If we have some sets $C$ and $D$, and $C$ is completely contained in $D$ (in other words, every element of $C$ is also an element of $D$), then we say $C$ is a subset of $D$, and we write $C \subseteq D$, analagous to the $\leq$ symbol for numbers. Sometimes, you will also see it written as $C \subset D$, which I usually reserve for a proper subset, $C$ is a proper subset of $D$ if it is contained in, but not equal to, $D$, i.e. there is at least one element of $D$ that is not in $C$. A proper subset relationship is sometimes also written as $C \subsetneq D$.
Note that the empty set, the set containing no elements and written either as $\{\}$ or $\emptyset$, is a subset of every set. This is because you can make any statement you want about "all elements of the empty set"- there are none, so the statement is automatically true (but also doesn't really tell us anything). In particular, for some set $A$, every element of the empty set is also an element of $A$. For every pig in $\emptyset$, the pig can fly. Get it?
One special subset of a set $A$ is the power set of $A$, denoted $2^{A}$ or ${\cal P} (A)$, whose elements are all the subsets of $A$. Using the example set $A$ above,
$$
\begin{align}
2^{A} =
\{
&\emptyset,
\{ {\scr red} \},
\{ {\scr white} \},
\{ {\scr blue} \},
\\
&\{ {\scr red, white} \},
\{ {\scr red, blue} \},
\{ {\scr white, blue} \},
\{ {\scr red, white, blue} \}
\}
\end{align}
$$ $2^{A}$ always contains $\emptyset$ and $A$ itself. In this example, $A$ has 3 elements, and $2^{A}$ has $2^3 = 8$ elements. This is always the case for sets with a finite number of elements, hence the notation $2^{A}$. I kind of prefer the notation ${\cal P} (A)$, but both are common.
Finally, if $C \subseteq D$ and $D \subseteq C$, then $C$ and $D$ have the same elements and so are the same set. We write $C=D$.
The $\forall$ symbol stands for "for all" or "for each." So for the example set $B$ above, we could say that $\forall x \in B, 1 \leq x \leq 100$.
The symbol $\exists$ stands for "there exists." Using example set $B$ again, we can write $\forall x \in B, x \neq 100, \exists y \in B$ with $y > x$. This means that for each element $x$ of $B$ (except for 100), there exists another element $y$ of $B$ where $y>x$. Note there $\exists$ does not imply that only one such element exists. In this case, if $x=3$, examples of $y$ fitting the criteria above would be $4, 5, 6, ... , 100$.

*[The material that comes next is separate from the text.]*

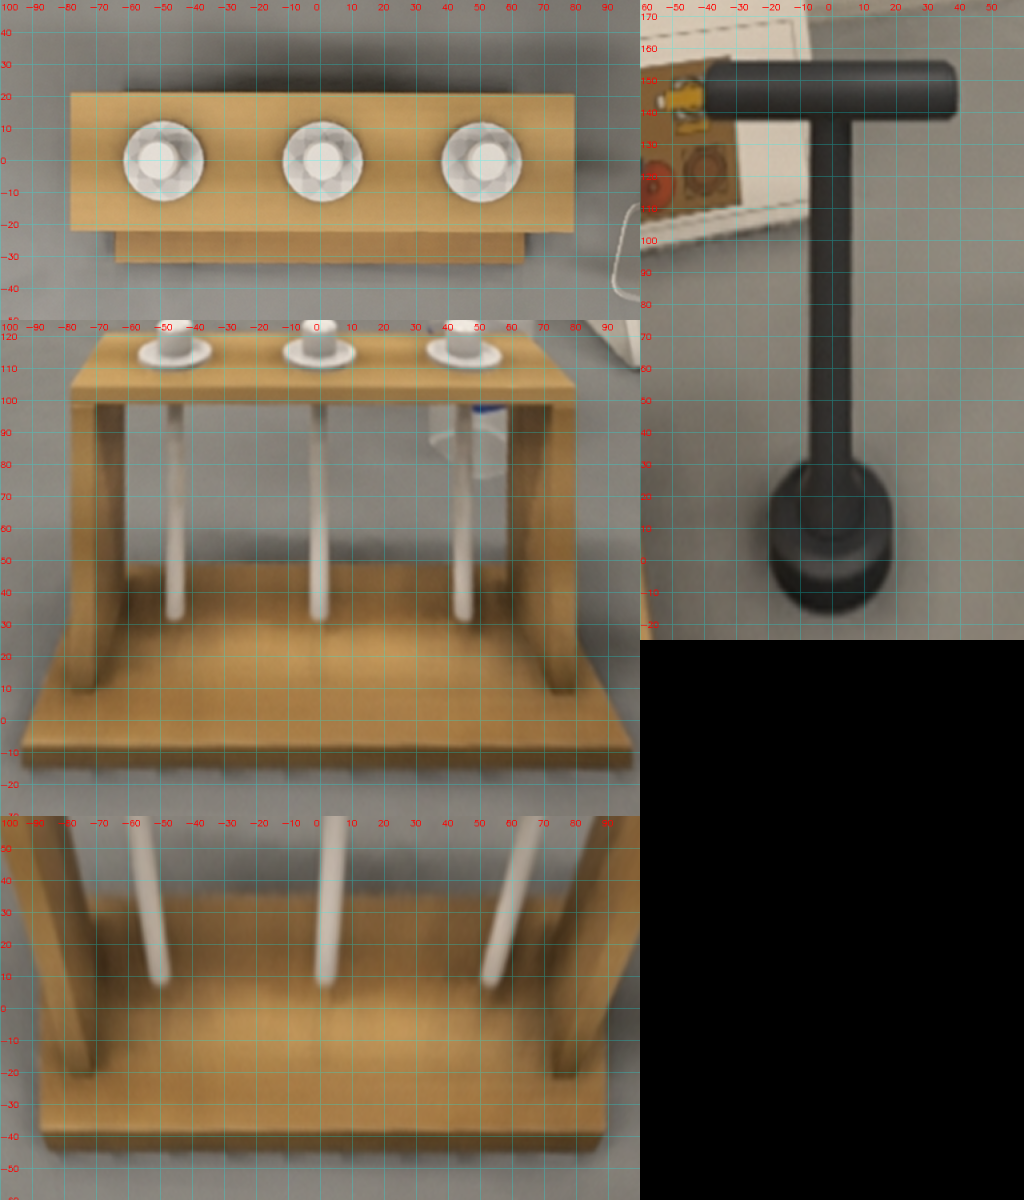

In fact, this is a good example to illustrate the set-builder notation. We enclose in curly brackets first a variable for the elements of the set, then (separated by a colon $\colon$ or vertical bar $\vert$ ) a logical predicate which describes which elements are in the set.
Going back to the example above, if $\Psi_{x}$ is the set of elements $y$ of $B$ that are greater than a specified element $x$ (note that in this example, there would be one such set $\Psi_{x}$ for each $x \in B$), then we could write $\Psi_{x} = \{ y \in B \ \vert \ y > x \}$ or $\Psi_{x} = \{ y \in B \ \colon y > x \}$. So $\Psi_{3}$ would be $\{4,5,6,...,100\}$.
In set-builder notation, the power set can be specified as ${\cal P} (A) = \{ S \ \colon S \subseteq A\}$.
The union of $A$ and $B$, denoted $A \cup B$, contains any element of $A$ or $B$ (including elements in both $A$ and $B$). In symbols, $A \cup B = \{ x \ \colon x \in A \ {\scr or}\ x \in B \}$.
Some properties of unions:
$A \cup B = B \cup A$
$A \cup (B \cup C) = (A \cup B) \cup C$
$A \subseteq A \cup B$
$A \cup A = A$
$A \cup \emptyset = A$
$A \subseteq B {\scr \ if \ and \ only \ if \ } A \cup B = B$
The intersection of $A$ and $B$ is denoted $A \cap B$ and contains the elements common to $A$ and $B$, i.e. $A \cap B = \{ x \ \colon x \in A \ {\scr and}\ x \in B \}$.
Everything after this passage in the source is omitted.